If you’ve never reversed MIPS code, you may experience a temporary brain-freeze moment. This code contains typical MIPS idioms:

  • $gp building for globals access
  • convoluted arithmetic, usually 16-bit based
  • delay-slots (unused here)

The pseudo code is simply this:

 for(i = 0; i < 64; ++i) {
    array[i] = i;
 }

Here is the full routine disassembly and decompiled code:

Unannotated decompiled code. Note the presence of canary-checking code introduced by the compiler.

How about something more complex. Below, you will find the raw decompilation (non annotated) of the domain-generating algorithm used in Mirai:

DGA of Mirai for MIPS; decompiled output is unannotated.

JEB allows you to set types, prototypes, rename, comment, create custom data structures, etc. in order to clean up the disassembly and the pseudo-code.

Augmented Disassembly

Not everything warrants use of a decompiler. Navigating the disassembly to get the overall sense of a piece of code is a common task. Unfortunately, raw MIPS assembly can be tricky to read for a bunch of reasons. The main problem lies in the presence of memory access relative to the dynamically computed $gp register. Those non-static references prevent straightforward determination of callsites or data references (eg, string references).

What is the target callsite of the JALR (=call subroutine) instruction?

In order to resolve those references and produce readable assembly code, disassemblers have several strategies.

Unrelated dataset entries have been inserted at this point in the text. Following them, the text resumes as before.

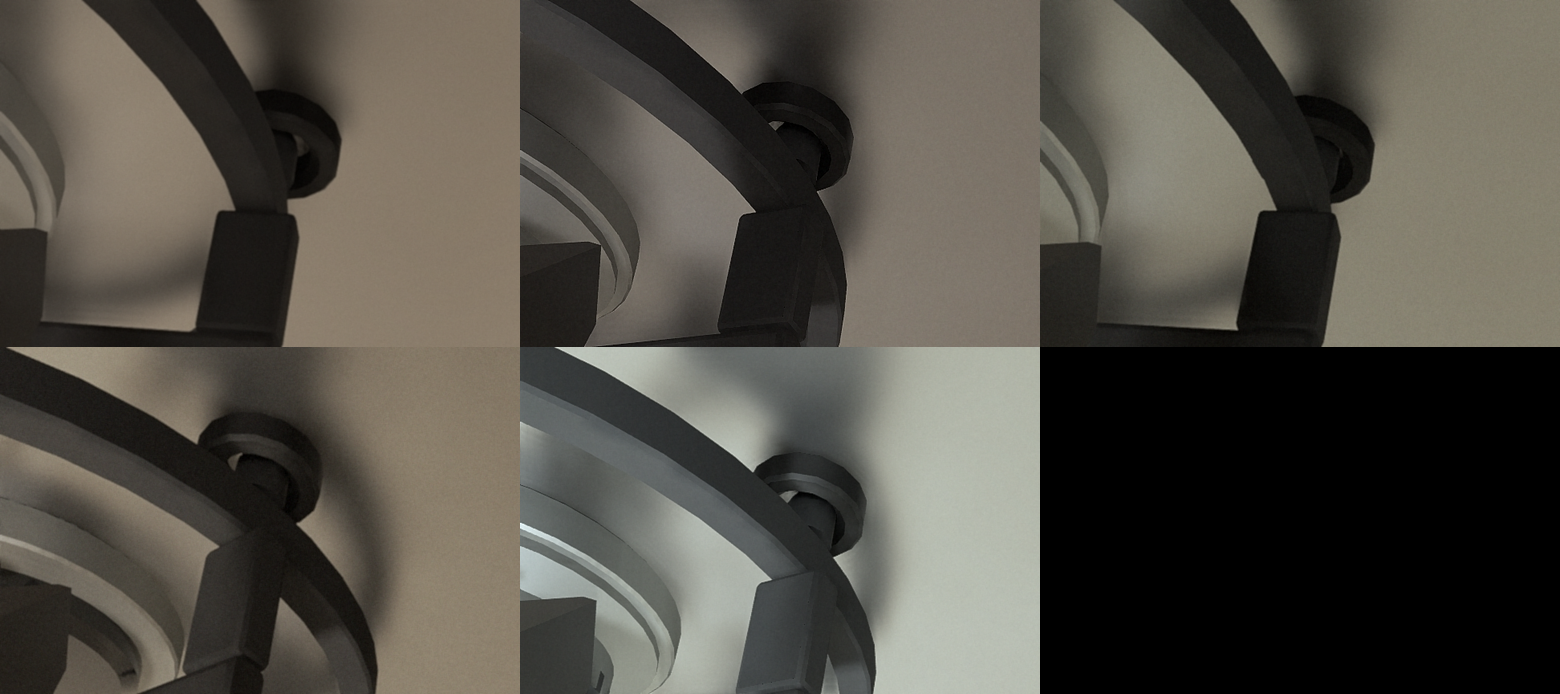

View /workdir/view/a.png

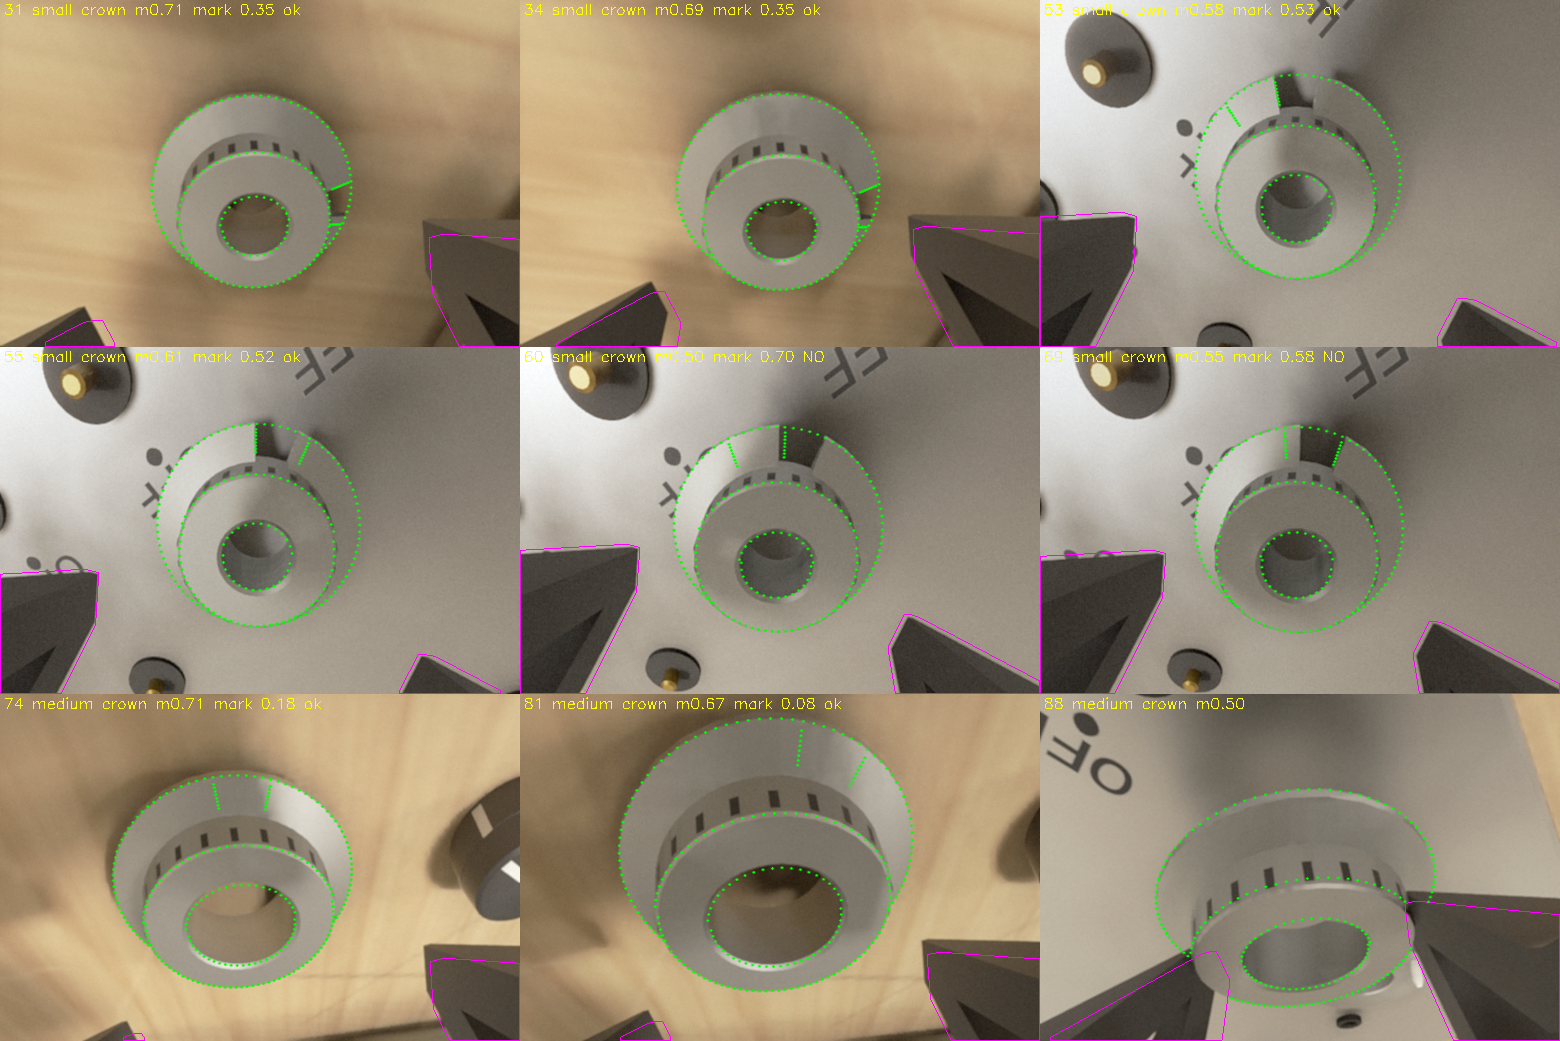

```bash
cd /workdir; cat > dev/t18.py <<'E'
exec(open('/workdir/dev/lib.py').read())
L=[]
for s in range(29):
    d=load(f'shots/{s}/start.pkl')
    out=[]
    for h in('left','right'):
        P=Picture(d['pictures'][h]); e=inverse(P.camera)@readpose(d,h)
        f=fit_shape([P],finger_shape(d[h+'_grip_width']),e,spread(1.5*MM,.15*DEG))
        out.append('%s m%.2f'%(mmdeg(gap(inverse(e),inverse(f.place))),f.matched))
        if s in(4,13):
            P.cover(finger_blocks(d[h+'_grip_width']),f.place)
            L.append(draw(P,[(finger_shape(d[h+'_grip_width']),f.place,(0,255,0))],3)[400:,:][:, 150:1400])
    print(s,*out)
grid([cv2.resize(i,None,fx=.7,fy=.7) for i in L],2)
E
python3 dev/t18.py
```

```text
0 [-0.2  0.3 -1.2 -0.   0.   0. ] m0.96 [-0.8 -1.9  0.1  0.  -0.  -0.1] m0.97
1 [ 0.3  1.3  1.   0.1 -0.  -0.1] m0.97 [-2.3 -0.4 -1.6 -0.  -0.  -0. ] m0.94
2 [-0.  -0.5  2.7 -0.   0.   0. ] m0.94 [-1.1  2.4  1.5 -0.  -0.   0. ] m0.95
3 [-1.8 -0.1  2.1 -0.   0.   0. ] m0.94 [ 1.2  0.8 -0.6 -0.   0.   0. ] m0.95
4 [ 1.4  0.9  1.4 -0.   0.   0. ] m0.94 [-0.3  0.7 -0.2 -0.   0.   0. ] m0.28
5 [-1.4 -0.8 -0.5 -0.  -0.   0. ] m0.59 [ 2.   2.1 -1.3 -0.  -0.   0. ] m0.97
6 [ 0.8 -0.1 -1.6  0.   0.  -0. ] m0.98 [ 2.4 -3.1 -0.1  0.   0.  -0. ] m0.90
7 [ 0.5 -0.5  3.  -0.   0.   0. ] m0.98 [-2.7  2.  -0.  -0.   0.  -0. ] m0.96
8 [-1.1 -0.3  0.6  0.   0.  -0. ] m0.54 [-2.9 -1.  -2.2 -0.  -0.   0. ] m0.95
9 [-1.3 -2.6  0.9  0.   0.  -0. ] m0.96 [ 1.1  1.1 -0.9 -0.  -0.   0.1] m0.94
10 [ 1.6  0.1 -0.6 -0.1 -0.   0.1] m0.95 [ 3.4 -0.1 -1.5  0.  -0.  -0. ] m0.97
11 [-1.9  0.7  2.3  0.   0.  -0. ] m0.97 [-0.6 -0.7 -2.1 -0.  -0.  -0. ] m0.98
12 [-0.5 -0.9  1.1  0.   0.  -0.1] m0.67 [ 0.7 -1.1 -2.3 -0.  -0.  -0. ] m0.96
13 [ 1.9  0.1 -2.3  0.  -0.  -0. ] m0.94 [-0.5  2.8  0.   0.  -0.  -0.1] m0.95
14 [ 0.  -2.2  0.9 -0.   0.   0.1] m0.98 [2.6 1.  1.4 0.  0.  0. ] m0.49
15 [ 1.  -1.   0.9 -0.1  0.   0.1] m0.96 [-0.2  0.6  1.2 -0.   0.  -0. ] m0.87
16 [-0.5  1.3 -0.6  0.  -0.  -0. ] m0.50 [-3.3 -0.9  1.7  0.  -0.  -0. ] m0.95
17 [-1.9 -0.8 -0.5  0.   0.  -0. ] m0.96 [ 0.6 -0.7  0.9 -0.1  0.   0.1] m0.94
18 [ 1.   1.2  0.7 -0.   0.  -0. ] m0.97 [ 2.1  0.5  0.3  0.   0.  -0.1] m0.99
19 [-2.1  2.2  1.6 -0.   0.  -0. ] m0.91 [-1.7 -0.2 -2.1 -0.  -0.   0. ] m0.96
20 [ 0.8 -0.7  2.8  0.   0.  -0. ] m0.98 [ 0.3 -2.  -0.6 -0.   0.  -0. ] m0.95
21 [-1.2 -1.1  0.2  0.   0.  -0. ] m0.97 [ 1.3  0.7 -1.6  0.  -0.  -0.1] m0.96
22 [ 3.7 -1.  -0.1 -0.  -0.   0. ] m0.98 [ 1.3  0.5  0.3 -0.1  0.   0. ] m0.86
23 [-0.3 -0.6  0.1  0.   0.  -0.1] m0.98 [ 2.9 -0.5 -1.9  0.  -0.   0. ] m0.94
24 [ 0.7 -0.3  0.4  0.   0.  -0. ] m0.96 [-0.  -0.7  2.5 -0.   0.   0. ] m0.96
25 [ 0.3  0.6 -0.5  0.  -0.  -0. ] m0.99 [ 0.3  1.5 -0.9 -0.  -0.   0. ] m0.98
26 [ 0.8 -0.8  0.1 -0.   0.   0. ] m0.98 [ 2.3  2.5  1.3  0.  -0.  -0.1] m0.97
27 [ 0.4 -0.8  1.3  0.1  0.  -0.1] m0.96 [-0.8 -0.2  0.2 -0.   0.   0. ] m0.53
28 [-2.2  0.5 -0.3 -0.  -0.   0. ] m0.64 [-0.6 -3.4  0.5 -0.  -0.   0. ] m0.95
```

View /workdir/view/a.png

The cheapest one is to resort to pattern matching or instruction(s) matching and make inference 1. This strategy can provide fast results, however, it is extremely limiting, and would perform poorly on non-standard or obfuscated code.

The strategy used by our code analyzer is to emulate the intermediate representation (IR) resulting from the conversion of the MIPS code. That controlled simulation is fast and allows the resolution of the most complex cases. Currently, the results are shown in the assembly comments.

See the examples below:

Advanced analysis resolving a target branch site held in $t9.
Advanced analysis resolving pre- and post-execution register data.

Type libraries and Syscalls

JEB 2.3 ships with  type libraries for several platforms, including the GNU Linux API for Linux MIPS 32-bit systems. Soon we will also release the signatures of common libraries.

Type libraries loaded by JEB.

Combined with the advanced analyzer, the controlled simulation step described above also resolves MIPS system calls. The resolution of $v0, holding the syscall number, is resolved during simulation – therefore handling complex obfuscation cases; under the hood,  a virtual method reference is created to represent the syscall as a standard routine. See the example below:

Syscall #4013 (time) resolved during the advanced analysis phase.

Conclusion

We presented some of the most interesting features of our new MIPS decompiler specifically, and more generally, JEB 2.3. It is still in beta mode and actively developed, feel free to try it out and let us know your feedback. Other decompilers will be released in the coming weeks/months, stay tuned.

  1. For example, prologues such as “lui $gp / addiu / addu” are common and could be looked for statically.